Impact of airborne total suspended particles (TSP) and fine particulate matter (PM2.5)‐induced developmental toxicity in zebrafish (Danio rerio) embryos

Airborne total suspended particles (TSP) and particulate matter (PM2.5) threaten global health and their potential impact on cardiovascular and respiratory diseases are extensively studied. Recent studies attest premature deaths, low birth weight, and congenital anomalies in the fetus of pregnant women exposed to air pollution. In this regard, only few studies have explored the effects of TSP and PM2.5 on cardiovascular and cerebrovascular development. As both TSP and PM2.5 differ in size and composition, this study is attempted to assess the variability in toxicity effects between TSP and PM2.5 on the development of cardiovascular and cerebrovascular systems and the underlying mechanisms in a zebrafish model.
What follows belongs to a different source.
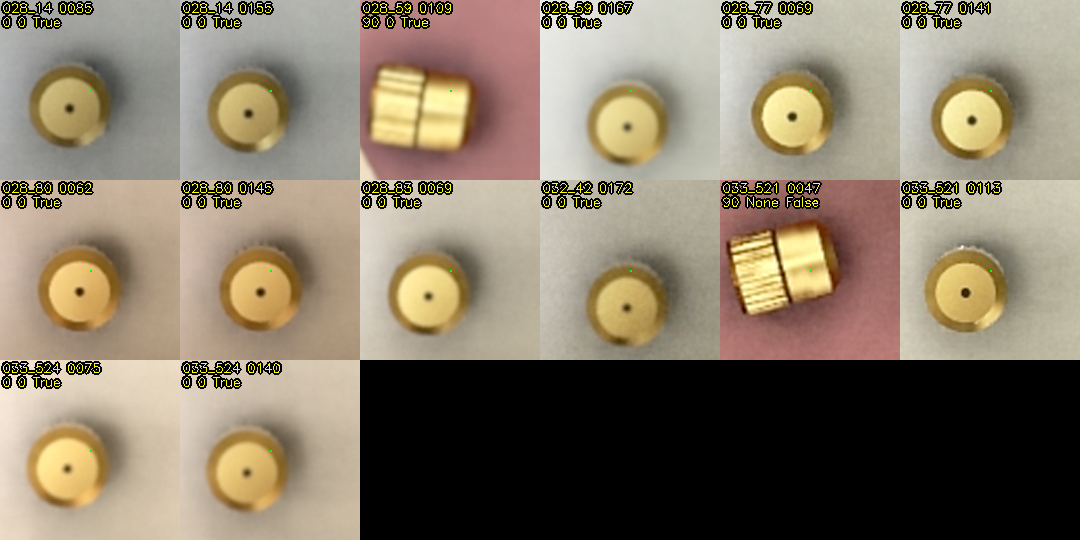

To explore the potential toxic effects of TSP and PM2.5, zebrafish embryos/larvae were exposed to 25, 50, 100, 200, and 400 μg/ml of TSP and PM2.5 from 24 to 120 hpf (hours post‐fertilization). Both TSP and PM2.5 exposure increased the rate of mortality, malformations, and oxidative stress, whereas locomotor behavior, heart rate, blood flow velocity, development of cardiovasculature and neurovasculature, and dopaminergic neurons were reduced. The expression of genes involved in endoplasmic reticulum stress (ERS), Wnt signaling, and central nervous system (CNS) development were altered in a dose‐ and time‐dependent manner. This study provides evidence for acute exposure to TSP and PM2.5‐induced cardiovascular and neurodevelopmental toxicity, attributed to enhanced oxidative stress and aberrant gene expression. Comparatively, the effects of PM2.5 were more pronounced than TSP. Airborne TSP and PM2.5 pollution are considered as a major global threat to public health as they contribute a combination of toxic compounds. In the present study, in a zebra fish model, TSP and PM2.5 exposure increased mortality, malformations, delayed hatchability, ROS production, impaired the growth of blood vessels, heart rate, blood flow velocity, development of DA (dopamine) neurons, and locomotor behavior. PM2.5 exposure alone affected neurovasculature‐induced cerebral hemorrhage. Both altered the gene expression profiles associated with cardiovascular and brain development.